В частности, уже в третьем номере была напечатана повесть Юрия Милославского «Собирайтесь и идите». Это повесть, которая вызвала большие споры и в русскоязычной печати Израиля, и в эмигрантской печати Европы и Америки. Одни писали, что Милославский антисемит, другие писали, что он – русофоб, третьи писали, что Милославский связан с пропагандистским отделом ПЛО. Кроме того, повесть «Собирайтесь и идите» обвиняли в порнографии.

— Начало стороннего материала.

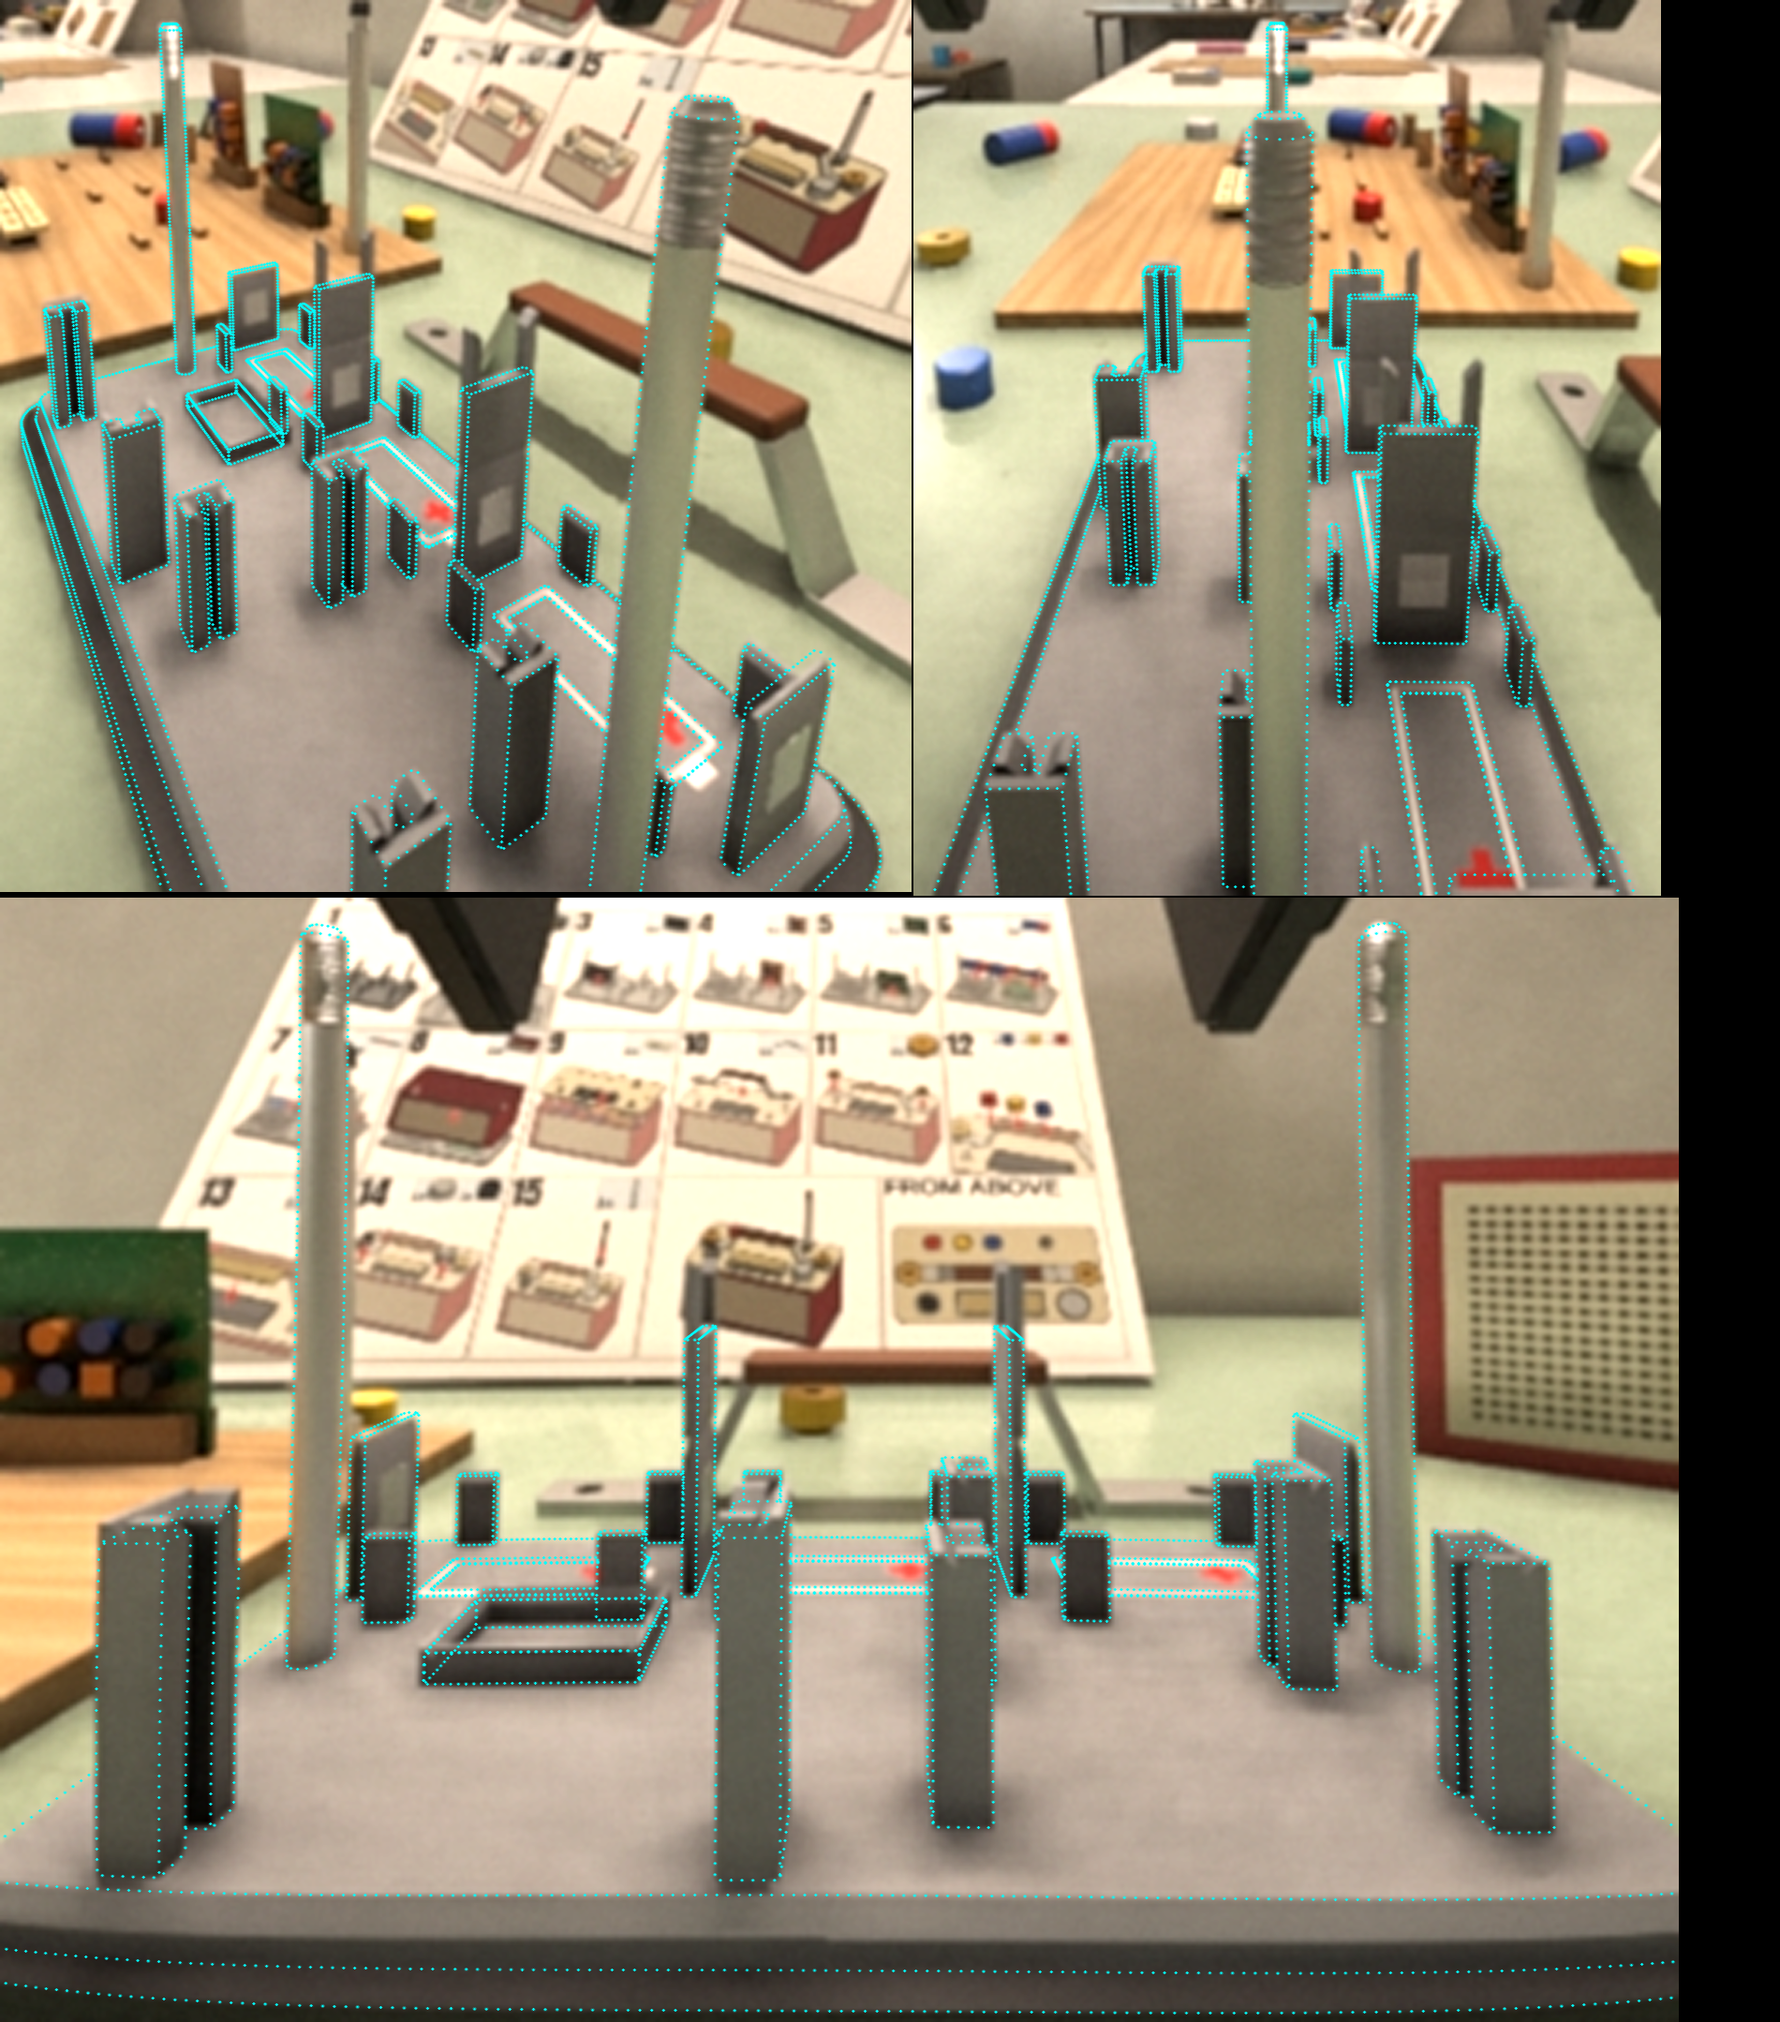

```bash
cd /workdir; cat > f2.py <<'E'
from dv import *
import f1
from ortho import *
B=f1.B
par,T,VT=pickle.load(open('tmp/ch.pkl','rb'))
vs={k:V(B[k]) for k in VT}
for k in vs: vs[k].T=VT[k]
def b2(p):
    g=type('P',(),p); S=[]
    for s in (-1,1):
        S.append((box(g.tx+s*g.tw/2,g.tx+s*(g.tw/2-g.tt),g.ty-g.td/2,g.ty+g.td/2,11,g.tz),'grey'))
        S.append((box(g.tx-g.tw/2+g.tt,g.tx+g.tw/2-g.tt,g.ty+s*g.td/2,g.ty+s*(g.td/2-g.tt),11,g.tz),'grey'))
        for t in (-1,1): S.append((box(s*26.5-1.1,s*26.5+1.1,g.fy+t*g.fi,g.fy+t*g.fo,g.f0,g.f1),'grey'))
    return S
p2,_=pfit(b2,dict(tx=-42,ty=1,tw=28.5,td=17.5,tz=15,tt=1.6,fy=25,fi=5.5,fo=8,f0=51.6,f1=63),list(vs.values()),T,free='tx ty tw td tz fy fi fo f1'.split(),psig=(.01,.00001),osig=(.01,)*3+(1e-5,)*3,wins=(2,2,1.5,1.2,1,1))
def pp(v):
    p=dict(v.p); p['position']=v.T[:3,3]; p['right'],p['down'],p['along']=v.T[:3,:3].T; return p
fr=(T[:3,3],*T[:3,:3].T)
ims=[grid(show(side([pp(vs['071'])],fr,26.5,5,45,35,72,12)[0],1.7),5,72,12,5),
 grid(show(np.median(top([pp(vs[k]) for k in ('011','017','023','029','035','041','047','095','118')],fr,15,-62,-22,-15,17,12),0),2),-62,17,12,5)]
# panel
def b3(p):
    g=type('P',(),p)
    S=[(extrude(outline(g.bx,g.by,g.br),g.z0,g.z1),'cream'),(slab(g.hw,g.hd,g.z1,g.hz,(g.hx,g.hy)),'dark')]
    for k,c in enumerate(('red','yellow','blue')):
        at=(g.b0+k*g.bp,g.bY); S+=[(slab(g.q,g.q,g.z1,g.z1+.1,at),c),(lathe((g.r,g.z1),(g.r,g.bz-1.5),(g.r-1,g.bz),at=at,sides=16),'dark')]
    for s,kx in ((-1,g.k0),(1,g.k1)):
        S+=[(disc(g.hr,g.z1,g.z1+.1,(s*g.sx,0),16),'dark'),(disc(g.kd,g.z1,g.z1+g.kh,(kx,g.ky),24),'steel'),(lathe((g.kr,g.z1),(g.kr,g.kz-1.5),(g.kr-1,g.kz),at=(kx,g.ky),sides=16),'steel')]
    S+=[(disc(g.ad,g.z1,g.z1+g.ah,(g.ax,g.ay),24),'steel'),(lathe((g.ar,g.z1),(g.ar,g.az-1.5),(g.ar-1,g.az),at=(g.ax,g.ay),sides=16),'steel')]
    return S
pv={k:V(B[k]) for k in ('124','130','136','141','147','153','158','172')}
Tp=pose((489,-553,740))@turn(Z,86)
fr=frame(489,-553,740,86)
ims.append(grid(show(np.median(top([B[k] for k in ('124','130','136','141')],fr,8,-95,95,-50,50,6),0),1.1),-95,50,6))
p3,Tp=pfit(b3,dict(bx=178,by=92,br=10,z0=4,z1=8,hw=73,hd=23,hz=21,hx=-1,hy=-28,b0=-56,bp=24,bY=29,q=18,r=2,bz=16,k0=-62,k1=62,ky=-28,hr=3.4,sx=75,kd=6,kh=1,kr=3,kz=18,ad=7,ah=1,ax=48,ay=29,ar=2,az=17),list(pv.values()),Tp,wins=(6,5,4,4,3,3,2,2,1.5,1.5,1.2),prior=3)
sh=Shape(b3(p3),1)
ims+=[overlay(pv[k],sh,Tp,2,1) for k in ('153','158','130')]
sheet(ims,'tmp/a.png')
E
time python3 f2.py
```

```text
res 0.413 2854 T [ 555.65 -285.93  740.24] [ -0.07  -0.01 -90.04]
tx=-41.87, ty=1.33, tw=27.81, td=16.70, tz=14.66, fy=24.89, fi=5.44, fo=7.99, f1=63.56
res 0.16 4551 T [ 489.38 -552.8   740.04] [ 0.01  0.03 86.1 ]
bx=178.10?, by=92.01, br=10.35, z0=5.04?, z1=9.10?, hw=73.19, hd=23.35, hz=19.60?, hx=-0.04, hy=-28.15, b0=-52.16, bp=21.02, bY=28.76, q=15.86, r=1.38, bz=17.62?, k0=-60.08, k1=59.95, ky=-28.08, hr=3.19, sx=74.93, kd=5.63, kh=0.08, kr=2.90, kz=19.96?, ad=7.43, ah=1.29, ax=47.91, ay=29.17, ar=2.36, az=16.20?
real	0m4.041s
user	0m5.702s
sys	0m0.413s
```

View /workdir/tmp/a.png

Виктор Некрасов, который, напомню, являлся заместителем главного редактора «Континента», также сумел удивить присутствующих. Он отказался говорить о журнале, который представлял:
Вы знаете, о чем я подумал, когда посмотрел на всех вас, сидящих здесь сегодня? Тридцать лет я был членом Коммунистической партии Советского Союза. И одним из любимых мероприятий партбюро было собирать всех нас и выслушивать наши творческие отчеты. Над чем ты работаешь, что пишешь, что задумал и т. д. Так вот, сегодняшнее немного напоминает мне наши заседания партбюро, с той только разницей, что там регламента не было, ты мог хоть три часа говорить, а здесь я должен уложиться в десять минут. И второе, о чем я думал, когда летел через океан, через всю Америку – неужели я пересекаю весь земной шар только для того, чтобы сказать, что есть, мол, такой журнал «Континент», который выпустил уже 27 номеров, что его читают, одни ругают, другие хвалят. Неужели я для этого лечу? А ведь мне хочется сказать вам много, по-моему, очень серьезного и важного, пожалуй, даже более важного, чем то, что существует журнал «Континент», к которому я имею определенное отношение. Поэтому разрешите мне немножко нарушить регламент. Журнал «Континент» есть, есть его редактор, душа и вдохновитель, Максимов, я его заместитель, который больше летает по земному шару, чем помогает ему, есть Горбаневская, которая действительно помогает, и есть еще двое человек, которые тоже не сидят сложа руки. И выходит он уже пять лет. Думаю, что срок этот кое о чем уже говорит…
Есть другие, более важные вещи:
И как-то никто, за исключением одного человека, не сказал о той боли (об этом говорил Володя Войнович), о той боли, которую испытывает сейчас русский писатель, не может не испытывать, не может о ней не писать. Вот об этой-то боли мне и хочется сказать несколько слов. Я живу в Париже уже шесть лет. Живу, пишу о том, что вижу, а мысли мои в Афганистане, в Польше.